TÜİK’in yayımladığı Kasım 2024 Hanehalkı İşgücü Araştırması (HİA) sonuçları, Türkiye’nin işgücü piyasasında dikkat çekici bir tablo ortaya koyuyor. Mevsim etkisinden arındırılmış dar tanımlı işsizlik oranı yüzde 8,6’ya düşmüş gibi görünse de, geniş tanımlı işsizlik oranı (âtıl işgücü) yüzde 28,2 gibi çarpıcı bir seviyeye yükseldi. Bu oran, Türkiye’de işsizlik meselesinin dar tanımlı göstergelerin ötesinde daha derin bir yapısal sorun olduğuna işaret ediyor.

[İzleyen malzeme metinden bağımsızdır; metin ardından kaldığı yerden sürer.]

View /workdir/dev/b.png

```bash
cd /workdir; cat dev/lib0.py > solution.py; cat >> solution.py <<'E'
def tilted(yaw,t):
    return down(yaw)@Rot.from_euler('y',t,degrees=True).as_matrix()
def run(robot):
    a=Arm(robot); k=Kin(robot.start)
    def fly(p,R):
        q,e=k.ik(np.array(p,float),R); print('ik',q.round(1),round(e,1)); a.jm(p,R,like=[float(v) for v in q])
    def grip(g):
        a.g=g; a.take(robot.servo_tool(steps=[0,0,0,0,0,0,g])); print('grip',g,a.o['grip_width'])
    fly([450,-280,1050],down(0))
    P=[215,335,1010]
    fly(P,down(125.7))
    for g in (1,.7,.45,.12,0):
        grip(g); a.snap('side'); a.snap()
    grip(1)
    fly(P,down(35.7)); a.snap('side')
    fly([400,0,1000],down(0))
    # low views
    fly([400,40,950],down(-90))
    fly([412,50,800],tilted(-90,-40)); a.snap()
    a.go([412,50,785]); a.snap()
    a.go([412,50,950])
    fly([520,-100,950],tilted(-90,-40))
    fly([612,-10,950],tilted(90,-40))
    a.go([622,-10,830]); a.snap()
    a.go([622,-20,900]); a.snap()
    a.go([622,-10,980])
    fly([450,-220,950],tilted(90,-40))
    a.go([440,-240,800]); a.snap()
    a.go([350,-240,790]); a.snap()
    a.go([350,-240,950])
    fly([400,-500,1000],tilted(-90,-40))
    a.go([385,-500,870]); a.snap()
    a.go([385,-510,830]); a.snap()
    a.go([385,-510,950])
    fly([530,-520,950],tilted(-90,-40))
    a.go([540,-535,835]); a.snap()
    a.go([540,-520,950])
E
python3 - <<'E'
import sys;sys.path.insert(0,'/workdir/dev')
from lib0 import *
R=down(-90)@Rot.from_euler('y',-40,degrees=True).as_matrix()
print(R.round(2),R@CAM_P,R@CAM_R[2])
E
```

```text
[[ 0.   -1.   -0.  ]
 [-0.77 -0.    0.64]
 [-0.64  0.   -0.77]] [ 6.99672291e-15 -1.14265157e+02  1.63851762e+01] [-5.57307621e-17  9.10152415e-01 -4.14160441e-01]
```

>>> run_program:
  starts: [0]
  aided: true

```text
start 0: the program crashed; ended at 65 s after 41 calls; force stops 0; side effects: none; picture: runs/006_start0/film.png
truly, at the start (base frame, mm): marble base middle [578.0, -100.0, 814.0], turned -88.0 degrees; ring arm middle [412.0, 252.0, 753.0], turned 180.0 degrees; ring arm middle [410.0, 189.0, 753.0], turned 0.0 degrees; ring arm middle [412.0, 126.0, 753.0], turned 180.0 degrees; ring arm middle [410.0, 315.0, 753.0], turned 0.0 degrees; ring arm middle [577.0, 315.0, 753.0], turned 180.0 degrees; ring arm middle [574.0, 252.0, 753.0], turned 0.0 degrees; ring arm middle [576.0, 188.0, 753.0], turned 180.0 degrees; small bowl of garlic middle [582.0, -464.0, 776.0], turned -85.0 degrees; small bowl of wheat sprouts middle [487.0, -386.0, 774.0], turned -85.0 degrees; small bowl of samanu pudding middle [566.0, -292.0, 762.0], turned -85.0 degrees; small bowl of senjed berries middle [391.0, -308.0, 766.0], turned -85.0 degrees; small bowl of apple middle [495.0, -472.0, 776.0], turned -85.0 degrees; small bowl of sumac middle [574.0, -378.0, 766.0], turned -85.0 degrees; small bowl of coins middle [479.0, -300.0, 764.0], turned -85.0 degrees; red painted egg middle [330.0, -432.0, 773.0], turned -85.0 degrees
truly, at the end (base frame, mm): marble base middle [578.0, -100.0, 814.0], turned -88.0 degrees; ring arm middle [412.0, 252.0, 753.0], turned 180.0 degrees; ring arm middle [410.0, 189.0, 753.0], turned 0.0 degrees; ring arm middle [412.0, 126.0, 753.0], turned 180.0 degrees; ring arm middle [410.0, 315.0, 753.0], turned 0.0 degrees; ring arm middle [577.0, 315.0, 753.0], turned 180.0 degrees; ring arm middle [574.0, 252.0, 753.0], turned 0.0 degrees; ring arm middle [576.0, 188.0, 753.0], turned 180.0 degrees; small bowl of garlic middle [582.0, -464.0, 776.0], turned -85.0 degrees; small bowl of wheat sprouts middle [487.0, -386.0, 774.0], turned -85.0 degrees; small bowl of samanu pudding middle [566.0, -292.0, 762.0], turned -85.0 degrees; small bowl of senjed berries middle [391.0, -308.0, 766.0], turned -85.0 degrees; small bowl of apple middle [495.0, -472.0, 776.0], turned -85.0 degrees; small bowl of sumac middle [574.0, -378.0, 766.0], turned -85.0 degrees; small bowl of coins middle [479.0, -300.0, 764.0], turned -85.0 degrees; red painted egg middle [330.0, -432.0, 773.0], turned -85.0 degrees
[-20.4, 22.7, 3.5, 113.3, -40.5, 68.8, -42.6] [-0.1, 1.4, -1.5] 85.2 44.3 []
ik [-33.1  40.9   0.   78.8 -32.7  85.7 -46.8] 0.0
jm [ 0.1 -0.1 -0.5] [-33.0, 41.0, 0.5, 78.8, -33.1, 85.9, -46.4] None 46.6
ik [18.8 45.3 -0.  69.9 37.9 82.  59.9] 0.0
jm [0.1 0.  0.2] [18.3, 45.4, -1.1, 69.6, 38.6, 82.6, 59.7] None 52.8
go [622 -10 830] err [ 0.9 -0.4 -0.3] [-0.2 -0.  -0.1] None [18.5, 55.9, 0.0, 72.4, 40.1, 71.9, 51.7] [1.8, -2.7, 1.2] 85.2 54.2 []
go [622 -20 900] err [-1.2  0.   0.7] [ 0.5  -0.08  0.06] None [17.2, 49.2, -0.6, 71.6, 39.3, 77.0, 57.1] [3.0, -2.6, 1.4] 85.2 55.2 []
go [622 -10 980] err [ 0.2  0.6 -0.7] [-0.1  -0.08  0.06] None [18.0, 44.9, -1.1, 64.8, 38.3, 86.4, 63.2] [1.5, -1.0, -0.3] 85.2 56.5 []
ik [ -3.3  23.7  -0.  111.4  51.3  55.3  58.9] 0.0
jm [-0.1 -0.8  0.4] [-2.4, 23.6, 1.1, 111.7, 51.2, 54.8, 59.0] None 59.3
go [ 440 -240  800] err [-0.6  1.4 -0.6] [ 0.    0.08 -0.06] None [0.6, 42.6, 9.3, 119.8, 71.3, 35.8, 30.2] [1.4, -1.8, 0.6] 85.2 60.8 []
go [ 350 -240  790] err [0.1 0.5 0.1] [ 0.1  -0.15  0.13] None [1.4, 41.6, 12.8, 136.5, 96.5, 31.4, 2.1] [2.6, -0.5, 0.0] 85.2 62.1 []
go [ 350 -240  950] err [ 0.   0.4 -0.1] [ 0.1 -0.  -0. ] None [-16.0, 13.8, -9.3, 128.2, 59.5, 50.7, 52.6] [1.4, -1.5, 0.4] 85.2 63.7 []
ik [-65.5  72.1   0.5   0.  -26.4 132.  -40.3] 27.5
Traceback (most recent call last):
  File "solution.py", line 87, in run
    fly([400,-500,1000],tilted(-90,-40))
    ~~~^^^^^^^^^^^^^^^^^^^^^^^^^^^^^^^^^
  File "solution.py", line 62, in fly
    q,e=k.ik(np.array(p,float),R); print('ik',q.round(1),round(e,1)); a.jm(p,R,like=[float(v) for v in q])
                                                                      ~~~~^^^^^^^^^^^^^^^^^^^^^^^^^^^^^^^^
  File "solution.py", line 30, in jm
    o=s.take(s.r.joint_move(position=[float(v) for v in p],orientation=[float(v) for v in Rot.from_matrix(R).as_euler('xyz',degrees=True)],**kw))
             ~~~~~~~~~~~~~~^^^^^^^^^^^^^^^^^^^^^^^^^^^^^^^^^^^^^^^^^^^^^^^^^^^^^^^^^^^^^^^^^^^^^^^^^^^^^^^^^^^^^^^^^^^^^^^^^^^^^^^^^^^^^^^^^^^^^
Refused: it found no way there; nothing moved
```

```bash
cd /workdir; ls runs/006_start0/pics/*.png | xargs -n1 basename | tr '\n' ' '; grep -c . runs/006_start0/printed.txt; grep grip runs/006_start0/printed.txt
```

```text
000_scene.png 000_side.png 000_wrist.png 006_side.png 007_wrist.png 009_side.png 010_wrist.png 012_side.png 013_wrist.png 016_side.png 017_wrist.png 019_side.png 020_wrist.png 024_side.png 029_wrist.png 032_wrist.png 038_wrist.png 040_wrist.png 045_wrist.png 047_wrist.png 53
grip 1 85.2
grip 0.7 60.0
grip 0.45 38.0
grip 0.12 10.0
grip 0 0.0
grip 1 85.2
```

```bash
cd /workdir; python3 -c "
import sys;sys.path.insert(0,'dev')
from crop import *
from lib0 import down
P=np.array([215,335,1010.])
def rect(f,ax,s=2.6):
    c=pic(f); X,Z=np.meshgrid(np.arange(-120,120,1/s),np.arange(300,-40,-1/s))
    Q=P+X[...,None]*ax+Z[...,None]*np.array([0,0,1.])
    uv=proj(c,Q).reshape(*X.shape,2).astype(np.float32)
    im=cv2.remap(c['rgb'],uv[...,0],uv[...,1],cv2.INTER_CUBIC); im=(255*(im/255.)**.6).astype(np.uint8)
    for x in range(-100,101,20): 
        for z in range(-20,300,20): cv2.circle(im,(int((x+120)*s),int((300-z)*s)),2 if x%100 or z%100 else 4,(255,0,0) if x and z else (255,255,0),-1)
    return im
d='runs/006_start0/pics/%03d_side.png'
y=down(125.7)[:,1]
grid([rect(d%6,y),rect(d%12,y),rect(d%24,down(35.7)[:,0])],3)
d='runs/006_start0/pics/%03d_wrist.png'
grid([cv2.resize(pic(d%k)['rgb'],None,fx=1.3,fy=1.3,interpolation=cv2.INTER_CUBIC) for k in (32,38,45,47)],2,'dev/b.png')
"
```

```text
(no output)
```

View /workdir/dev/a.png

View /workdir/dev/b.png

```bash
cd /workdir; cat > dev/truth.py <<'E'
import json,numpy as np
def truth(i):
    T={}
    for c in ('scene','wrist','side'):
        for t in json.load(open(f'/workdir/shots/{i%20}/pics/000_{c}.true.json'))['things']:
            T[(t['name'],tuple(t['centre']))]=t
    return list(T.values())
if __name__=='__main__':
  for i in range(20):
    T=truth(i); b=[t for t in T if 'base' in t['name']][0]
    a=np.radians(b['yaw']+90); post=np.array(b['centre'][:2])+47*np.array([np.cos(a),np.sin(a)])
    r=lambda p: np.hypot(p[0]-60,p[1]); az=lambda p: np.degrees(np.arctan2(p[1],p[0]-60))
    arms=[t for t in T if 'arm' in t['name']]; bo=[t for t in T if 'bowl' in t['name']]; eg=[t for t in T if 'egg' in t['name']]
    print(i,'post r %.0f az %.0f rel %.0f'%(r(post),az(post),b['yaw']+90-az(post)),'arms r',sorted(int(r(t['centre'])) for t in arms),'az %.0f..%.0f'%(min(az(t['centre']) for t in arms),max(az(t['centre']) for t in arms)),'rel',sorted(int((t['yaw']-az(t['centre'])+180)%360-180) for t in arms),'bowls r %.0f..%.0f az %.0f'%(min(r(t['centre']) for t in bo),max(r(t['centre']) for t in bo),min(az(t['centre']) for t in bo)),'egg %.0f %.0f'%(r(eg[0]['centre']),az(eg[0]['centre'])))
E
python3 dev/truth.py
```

Dar ve Geniş Tanımlı İşsizlik Arasındaki Fark Büyüyor
TÜİK verilerine göre, dar tanımlı işsiz sayısı Kasım 2024 itibarıyla 3 milyon 72 bin kişi olarak hesaplanırken, DİSK-AR tarafından yapılan geniş tanımlı işsizlik hesaplaması bu sayıyı 11 milyon 436 bin kişi olarak ortaya koyuyor. Aradaki uçurum son iki yılda daha da büyüdü. 2022 Kasım ayında dar tanımlı işsizlik oranı yüzde 10,2 ve geniş tanımlı işsizlik oranı yüzde 20,8 iken, bu makas 2023’te yüzde 9,0 ve yüzde 22,6’ya, 2024’te ise yüzde 8,6 ve yüzde 28,2’ye ulaştı.
Geniş tanımlı işsizlik oranlarının yüzde 28,2’ye ulaşması, pandemi dönemindeki yüzde 28-30 seviyelerini anımsatıyor. Oysa pandemi öncesinde, 2014-2020 arasında geniş tanımlı işsizlik oranı yüzde 15-20 bandında seyrediyordu. Pandemi ile birlikte bu oran yüzde 25’in üzerine çıkmış ve şimdi tekrar benzer seviyelere yükselmiş durumda. Bu durum, ekonomik toparlanmanın yüzeysel kaldığını ve istihdam piyasasında yapısal sorunların çözülmediğini ortaya koyuyor.
Resmi Veriler İle Gerçek Durum Arasındaki Uçurum
Dar tanımlı işsizlik oranındaki düşüş, yüzeyde olumlu bir tablo çizse de, geniş tanımlı işsizlikteki artış, iş gücünün önemli bir bölümünün işsizlik, eksik istihdam veya iş aramaktan vazgeçme gibi sorunlarla karşı karşıya olduğunu gösteriyor. Dar tanımlı işsizlik sayısı son iki yılda 491 bin kişi azalırken, geniş tanımlı işsiz sayısının aynı dönemde 3 milyon 569 bin kişi artması, ekonomide derinleşen eşitsizlikleri gözler önüne seriyor.
Bu veriler, Türkiye işgücü piyasasının daha geniş perspektiften analiz edilmesi gerektiğini gösteriyor. Özellikle geniş tanımlı işsizlik oranlarındaki artış, resmi işsizlik oranlarının ötesinde ekonomik sıkıntıların sürdüğünü ve pandemi sonrası toparlanma sürecinin kırılganlığını ortaya koyuyor. Uzun vadeli çözümler için işgücü piyasasında yapısal reformlar, istihdam artırıcı politikalar ve iş gücünün niteliğini artıracak yatırımlar kritik öneme sahip. Aksi halde, geniş tanımlı işsizlikteki artış, ekonomik büyümenin kapsayıcılığını ve sürdürülebilirliğini tehdit etmeye devam edecek.